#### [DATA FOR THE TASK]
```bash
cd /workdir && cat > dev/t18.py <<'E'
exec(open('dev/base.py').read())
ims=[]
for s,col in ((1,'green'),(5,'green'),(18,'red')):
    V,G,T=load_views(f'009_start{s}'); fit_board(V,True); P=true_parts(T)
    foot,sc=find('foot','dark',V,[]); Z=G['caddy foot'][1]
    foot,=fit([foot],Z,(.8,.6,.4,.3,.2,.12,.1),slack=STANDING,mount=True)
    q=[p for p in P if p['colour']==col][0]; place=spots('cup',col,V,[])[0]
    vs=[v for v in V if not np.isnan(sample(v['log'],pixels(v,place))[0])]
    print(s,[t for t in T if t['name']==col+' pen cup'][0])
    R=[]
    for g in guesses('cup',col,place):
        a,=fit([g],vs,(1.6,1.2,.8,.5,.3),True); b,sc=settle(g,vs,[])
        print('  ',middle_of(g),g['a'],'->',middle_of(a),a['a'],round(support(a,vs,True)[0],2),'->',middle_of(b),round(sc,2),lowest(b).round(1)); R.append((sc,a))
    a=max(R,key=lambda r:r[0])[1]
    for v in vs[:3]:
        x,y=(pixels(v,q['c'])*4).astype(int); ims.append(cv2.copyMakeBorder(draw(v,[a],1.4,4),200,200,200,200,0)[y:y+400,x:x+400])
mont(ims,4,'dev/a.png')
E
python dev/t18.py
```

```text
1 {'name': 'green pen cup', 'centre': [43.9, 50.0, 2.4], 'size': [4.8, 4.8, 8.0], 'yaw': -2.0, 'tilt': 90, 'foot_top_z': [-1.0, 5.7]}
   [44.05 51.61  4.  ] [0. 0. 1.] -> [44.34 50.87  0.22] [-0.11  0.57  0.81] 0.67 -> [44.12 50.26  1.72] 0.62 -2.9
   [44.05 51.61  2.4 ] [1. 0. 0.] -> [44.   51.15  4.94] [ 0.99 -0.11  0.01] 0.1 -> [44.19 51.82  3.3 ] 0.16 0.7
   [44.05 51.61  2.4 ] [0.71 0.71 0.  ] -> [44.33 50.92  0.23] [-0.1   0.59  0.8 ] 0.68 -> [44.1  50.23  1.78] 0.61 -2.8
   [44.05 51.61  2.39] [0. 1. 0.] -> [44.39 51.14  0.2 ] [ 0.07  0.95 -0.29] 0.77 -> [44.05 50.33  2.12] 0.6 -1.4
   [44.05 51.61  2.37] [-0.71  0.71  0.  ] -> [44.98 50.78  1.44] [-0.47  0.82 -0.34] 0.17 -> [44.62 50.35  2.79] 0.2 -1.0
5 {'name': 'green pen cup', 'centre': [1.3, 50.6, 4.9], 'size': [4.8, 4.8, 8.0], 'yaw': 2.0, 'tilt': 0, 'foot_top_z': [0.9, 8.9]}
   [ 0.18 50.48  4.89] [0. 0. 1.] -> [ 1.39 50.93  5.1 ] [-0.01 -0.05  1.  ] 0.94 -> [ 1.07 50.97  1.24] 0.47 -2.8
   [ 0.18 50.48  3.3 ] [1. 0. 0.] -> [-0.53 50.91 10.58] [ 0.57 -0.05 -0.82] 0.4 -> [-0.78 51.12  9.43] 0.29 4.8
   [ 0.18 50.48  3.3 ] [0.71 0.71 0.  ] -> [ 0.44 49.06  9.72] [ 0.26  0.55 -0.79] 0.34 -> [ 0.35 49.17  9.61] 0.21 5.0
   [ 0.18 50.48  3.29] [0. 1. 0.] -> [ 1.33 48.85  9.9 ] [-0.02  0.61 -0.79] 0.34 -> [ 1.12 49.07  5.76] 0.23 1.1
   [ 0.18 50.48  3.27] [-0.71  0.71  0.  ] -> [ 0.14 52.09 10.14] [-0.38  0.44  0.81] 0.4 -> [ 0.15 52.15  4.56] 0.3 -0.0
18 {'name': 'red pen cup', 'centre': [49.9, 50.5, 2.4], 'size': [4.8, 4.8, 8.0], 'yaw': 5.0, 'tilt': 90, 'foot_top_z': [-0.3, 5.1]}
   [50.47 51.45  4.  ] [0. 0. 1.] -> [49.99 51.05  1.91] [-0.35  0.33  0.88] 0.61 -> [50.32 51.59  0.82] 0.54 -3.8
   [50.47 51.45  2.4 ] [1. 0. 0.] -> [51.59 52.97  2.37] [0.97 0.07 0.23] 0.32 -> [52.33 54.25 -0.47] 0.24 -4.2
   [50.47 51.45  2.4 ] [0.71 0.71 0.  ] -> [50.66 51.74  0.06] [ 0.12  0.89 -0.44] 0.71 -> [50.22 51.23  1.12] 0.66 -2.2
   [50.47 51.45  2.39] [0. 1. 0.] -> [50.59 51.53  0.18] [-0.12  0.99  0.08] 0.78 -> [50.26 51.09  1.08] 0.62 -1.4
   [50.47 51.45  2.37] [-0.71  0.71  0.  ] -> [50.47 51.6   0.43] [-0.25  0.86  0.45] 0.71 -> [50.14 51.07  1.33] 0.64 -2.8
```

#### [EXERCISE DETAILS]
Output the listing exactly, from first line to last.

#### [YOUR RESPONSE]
```bash
cd /workdir && cat > dev/t18.py <<'E'
exec(open('dev/base.py').read())
ims=[]
for s,col in ((1,'green'),(5,'green'),(18,'red')):
    V,G,T=load_views(f'009_start{s}'); fit_board(V,True); P=true_parts(T)
    foot,sc=find('foot','dark',V,[]); Z=G['caddy foot'][1]
    foot,=fit([foot],Z,(.8,.6,.4,.3,.2,.12,.1),slack=STANDING,mount=True)
    q=[p for p in P if p['colour']==col][0]; place=spots('cup',col,V,[])[0]
    vs=[v for v in V if not np.isnan(sample(v['log'],pixels(v,place))[0])]
    print(s,[t for t in T if t['name']==col+' pen cup'][0])
    R=[]
    for g in guesses('cup',col,place):
        a,=fit([g],vs,(1.6,1.2,.8,.5,.3),True); b,sc=settle(g,vs,[])
        print('  ',middle_of(g),g['a'],'->',middle_of(a),a['a'],round(support(a,vs,True)[0],2),'->',middle_of(b),round(sc,2),lowest(b).round(1)); R.append((sc,a))
    a=max(R,key=lambda r:r[0])[1]
    for v in vs[:3]:
        x,y=(pixels(v,q['c'])*4).astype(int); ims.append(cv2.copyMakeBorder(draw(v,[a],1.4,4),200,200,200,200,0)[y:y+400,x:x+400])
mont(ims,4,'dev/a.png')
E
python dev/t18.py
```

```text
1 {'name': 'green pen cup', 'centre': [43.9, 50.0, 2.4], 'size': [4.8, 4.8, 8.0], 'yaw': -2.0, 'tilt': 90, 'foot_top_z': [-1.0, 5.7]}
   [44.05 51.61  4.  ] [0. 0. 1.] -> [44.34 50.87  0.22] [-0.11  0.57  0.81] 0.67 -> [44.12 50.26  1.72] 0.62 -2.9
   [44.05 51.61  2.4 ] [1. 0. 0.] -> [44.   51.15  4.94] [ 0.99 -0.11  0.01] 0.1 -> [44.19 51.82  3.3 ] 0.16 0.7
   [44.05 51.61  2.4 ] [0.71 0.71 0.  ] -> [44.33 50.92  0.23] [-0.1   0.59  0.8 ] 0.68 -> [44.1  50.23  1.78] 0.61 -2.8
   [44.05 51.61  2.39] [0. 1. 0.] -> [44.39 51.14  0.2 ] [ 0.07  0.95 -0.29] 0.77 -> [44.05 50.33  2.12] 0.6 -1.4
   [44.05 51.61  2.37] [-0.71  0.71  0.  ] -> [44.98 50.78  1.44] [-0.47  0.82 -0.34] 0.17 -> [44.62 50.35  2.79] 0.2 -1.0
5 {'name': 'green pen cup', 'centre': [1.3, 50.6, 4.9], 'size': [4.8, 4.8, 8.0], 'yaw': 2.0, 'tilt': 0, 'foot_top_z': [0.9, 8.9]}
   [ 0.18 50.48  4.89] [0. 0. 1.] -> [ 1.39 50.93  5.1 ] [-0.01 -0.05  1.  ] 0.94 -> [ 1.07 50.97  1.24] 0.47 -2.8
   [ 0.18 50.48  3.3 ] [1. 0. 0.] -> [-0.53 50.91 10.58] [ 0.57 -0.05 -0.82] 0.4 -> [-0.78 51.12  9.43] 0.29 4.8
   [ 0.18 50.48  3.3 ] [0.71 0.71 0.  ] -> [ 0.44 49.06  9.72] [ 0.26  0.55 -0.79] 0.34 -> [ 0.35 49.17  9.61] 0.21 5.0
   [ 0.18 50.48  3.29] [0. 1. 0.] -> [ 1.33 48.85  9.9 ] [-0.02  0.61 -0.79] 0.34 -> [ 1.12 49.07  5.76] 0.23 1.1
   [ 0.18 50.48  3.27] [-0.71  0.71  0.  ] -> [ 0.14 52.09 10.14] [-0.38  0.44  0.81] 0.4 -> [ 0.15 52.15  4.56] 0.3 -0.0
18 {'name': 'red pen cup', 'centre': [49.9, 50.5, 2.4], 'size': [4.8, 4.8, 8.0], 'yaw': 5.0, 'tilt': 90, 'foot_top_z': [-0.3, 5.1]}
   [50.47 51.45  4.  ] [0. 0. 1.] -> [49.99 51.05  1.91] [-0.35  0.33  0.88] 0.61 -> [50.32 51.59  0.82] 0.54 -3.8
   [50.47 51.45  2.4 ] [1. 0. 0.] -> [51.59 52.97  2.37] [0.97 0.07 0.23] 0.32 -> [52.33 54.25 -0.47] 0.24 -4.2
   [50.47 51.45  2.4 ] [0.71 0.71 0.  ] -> [50.66 51.74  0.06] [ 0.12  0.89 -0.44] 0.71 -> [50.22 51.23  1.12] 0.66 -2.2
   [50.47 51.45  2.39] [0. 1. 0.] -> [50.59 51.53  0.18] [-0.12  0.99  0.08] 0.78 -> [50.26 51.09  1.08] 0.62 -1.4
   [50.47 51.45  2.37] [-0.71  0.71  0.  ] -> [50.47 51.6   0.43] [-0.25  0.86  0.45] 0.71 -> [50.14 51.07  1.33] 0.64 -2.8
```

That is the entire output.